つまり、編曲をするにあたって伴奏を担当する楽器ごとの特性や操作性、得意なサウンドやフレージングなどを熟知しておく必要があるということです。
そのうえで、それぞれの楽器によるフレーズをどのように配置すれば音が心地良く響くかという点についても考慮しながら作業は行われていきます。
シンセなどのデジタルなサウンドを使用する場合には基本的に「演奏」という概念は無くなりますが、それでも音色がその他の楽器とどう調和するかという観点は必要です。
ここまでに述べた通り、編曲は音の種類や配置を定義する工程であるため、音色が増えるのに比例して作業もその分複雑になっていきます。
もっとも簡単な編曲は「ボーカル+ギター」などの楽器単体による伴奏で、この場合にはギターがボーカルの背後でどのように演奏するかを考えるだけで済みます。
バンドでの編曲は各楽器の担当者によって行われることが多い
通常作曲が一人の人間によって行われるのに対し、例えばバンドアンサンブルなどにおける編曲は、各楽器の演奏内容をそれぞれの楽器担当者が考えることも多いです。
バンドを代表する一人が作曲によってメロディとコードのみを整理し、それを各楽器の担当に共有することでそれぞれが自分の演奏を前提としてそれをアレンジします。
▼関連ページ
バンドの作曲|バンドのための曲の作り方、知識と手順など
反面で、DTMなどによって一人がすべての編曲を行う際には前述した総合的な観点が必要となり、より編曲の難易度が上がります。
4. レコーディング
演奏内容を音として記録するのが、この「レコーディング(録音)」の工程です。
こちらも多くの人が、レコーディングブースに入って楽器を演奏するミュージシャンの姿や、ボーカリストがマイクに向かって歌っている姿をイメージできるはずです。
レコーディングは音を確定させる作業
現在楽曲の音源は「WAVファイル」などの音声データに仕上げられることが一般的であり、レコーディングの工程はその第一歩ともいえます。
つまり、それまで単なる情報でしかなかった曲の骨組みや、演奏しても音になってすぐに消えていく編曲の内容を、音声のデータとして確定させ、何度も繰り返し聴ける状態として保存するのがレコーディングだということです。

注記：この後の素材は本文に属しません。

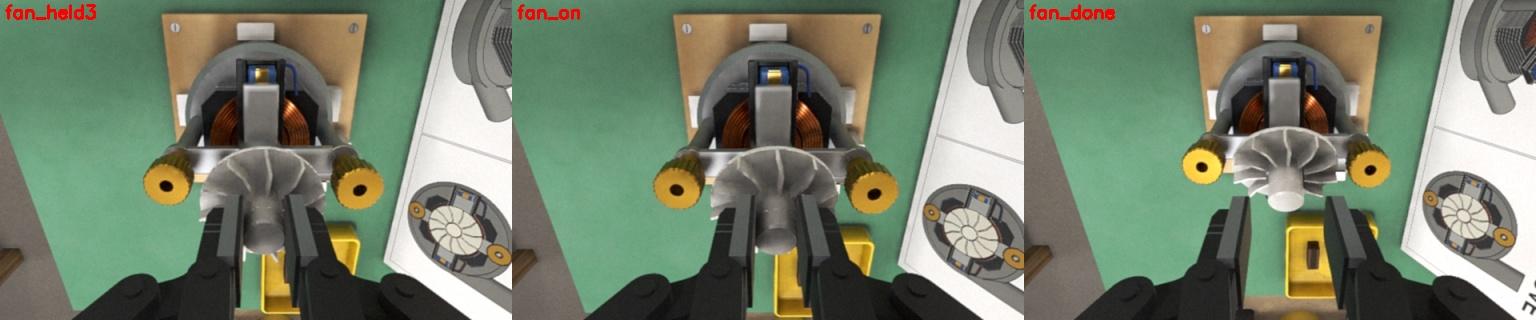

レコーディングによって、曲のメロディやコード・歌詞や編曲内容などのすべてがデータとして修正できない状態になってしまうため、この工程に臨むには相応の準備が必要になります。
使用する機材と環境によって品質が決まる
生楽器やボーカルをレコーディングする際には、使用する機材や環境によって記録できるデータの品質が大きく変わります。
安価で質の悪い機材を使うほどレコーディングデータとして記録される音色は粗悪で貧弱なものになり、その反対に高価で質の良い機材を使うほどデータはクリアで何度も聴くに堪えうるものになります。
マイクやオーディオインターフェース、ケーブルから電源設備など、さまざまな要素がそれに関わるため、基本的に商用レベルの高品質なレコーディングを実現させるためにはプロ仕様のレコーディングスタジオが使用されます。
レコーディングには「マイクをどのように配置するか」を定義する「マイキング」という観点もあり、生楽器の音を質の高いデータとして記録するためにはそのような技術も必要となります。
また現在ではDTMレベルでもかなりの品質を確保できるため、生楽器のレコーディングが少なくデジタルサウンドを主体とする楽曲は、コンパクトなレコーディング環境で制作されることも多いです。
あわせて、あえてそのような手作り的なサウンドを意図して、ホームスタジオが活用されることもよくあります。
データをオーディオに変換する
一般的なDTMには「MIDI(データ)」と「オーディオ」という二つの概念があり、それを踏まえるとレコーディングは「データ」を「オーディオ」にする作業とも解釈できます。
この場合には単にデータをオーディオに変換するだけであるため、広い意味ではやり直しが可能です。
5. ミキシング
レコーディングした音の音量や音色を整え、複数ある音のバランスを取るのが「ミキシング」という工程です。
前述した作曲や作詞などに比べて、一般の人にとってあまり馴染みのない工程といえるでしょう。
音を混合させてひとつの音源にする
ミキシング(mixing)はその名の通り、簡単にいえば「音をミックスする(混ぜる)こと」であり、楽曲に存在するすべての音を混ぜ、ひとつの音源として聴ける状態に持っていく作業のことを意味します。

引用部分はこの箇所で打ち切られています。